Alright, already, a little late. I’ll explain in a moment.

Hey, TWD has 863 “likes” on Facebook. Awesome. I hope we hit 1,000 before the whole Zuckerbergian shebang goes belly-up. I read a news story last week that said FB is ludicrously over-valued and early investors are trying to unload their shares (I believe the actual phrase they used was “claw their way out”) before reality sets in and the bubble bursts.

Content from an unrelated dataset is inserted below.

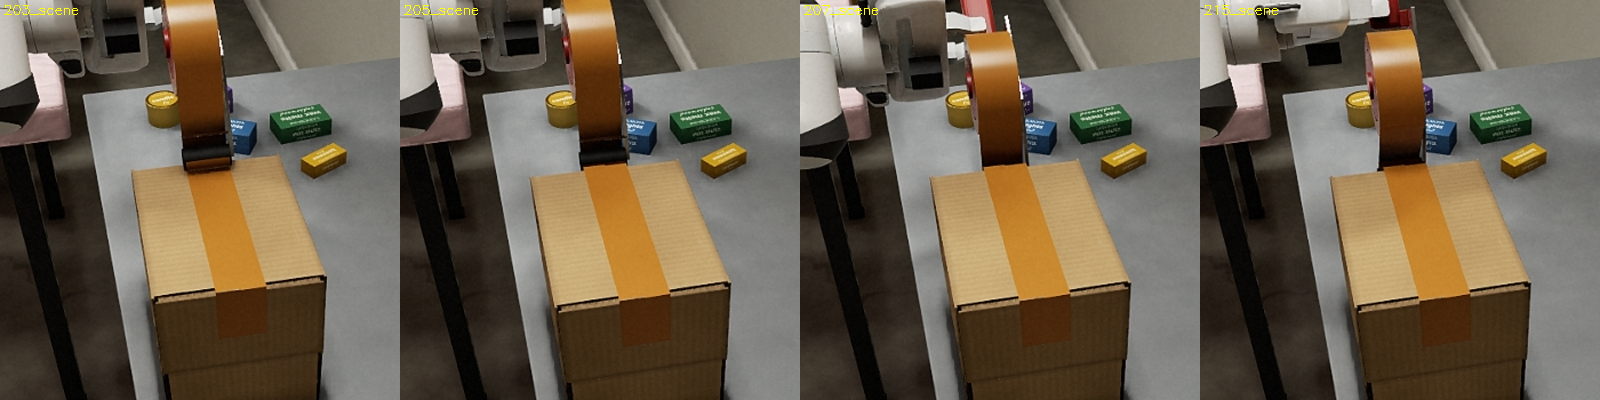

Waiting for the other shoe to drop in Cybertopia has been a kind of hobby of mine for years. Way back when (mid-90s) I thought Cliff Stoll was right on the money in branding the whole net-evangelist circus (Negroponte, et al.) as “Silicon Snake Oil,” and Nicholas Carr and Evgeny Morozov are both worth reading on the subject of the internet and society, especially claims made recently that Twitter and Facebook will be the magical agents of a global wave of freedom.

Which is not to say that the internet doesn’t have its good points. A few years ago I suggested that people check out Arts & Letters Daily for pointers to interesting long-form articles. ALD is still going strong (though listing a bit to starboard much of the time), but I’m happy to report that several other sites have since appeared that also point to worthwhile things to read on the net. Best of the breed at the moment is probably The Browser, closely followed by Longreads and the aptly-titled Give Me Something To Read. There’s usually a bit of overlap between the sites at any given moment, but checking them all once a day certainly beats hanging out on Fark (Woman Survives Tornado by Hiding in Tanning Bed!) or, God forbid, the Huffington Train Wreck.

By the way, I changed the layout of this page from 90% fluid to 1000 px wide so that the columns would end closer to where they should. Let me know if this is screwing up anything at your end. Any screen resolution 1024 x 768 or higher shouldn’t have a problem. You people on iPads should just suck it up and tilt your heads or something.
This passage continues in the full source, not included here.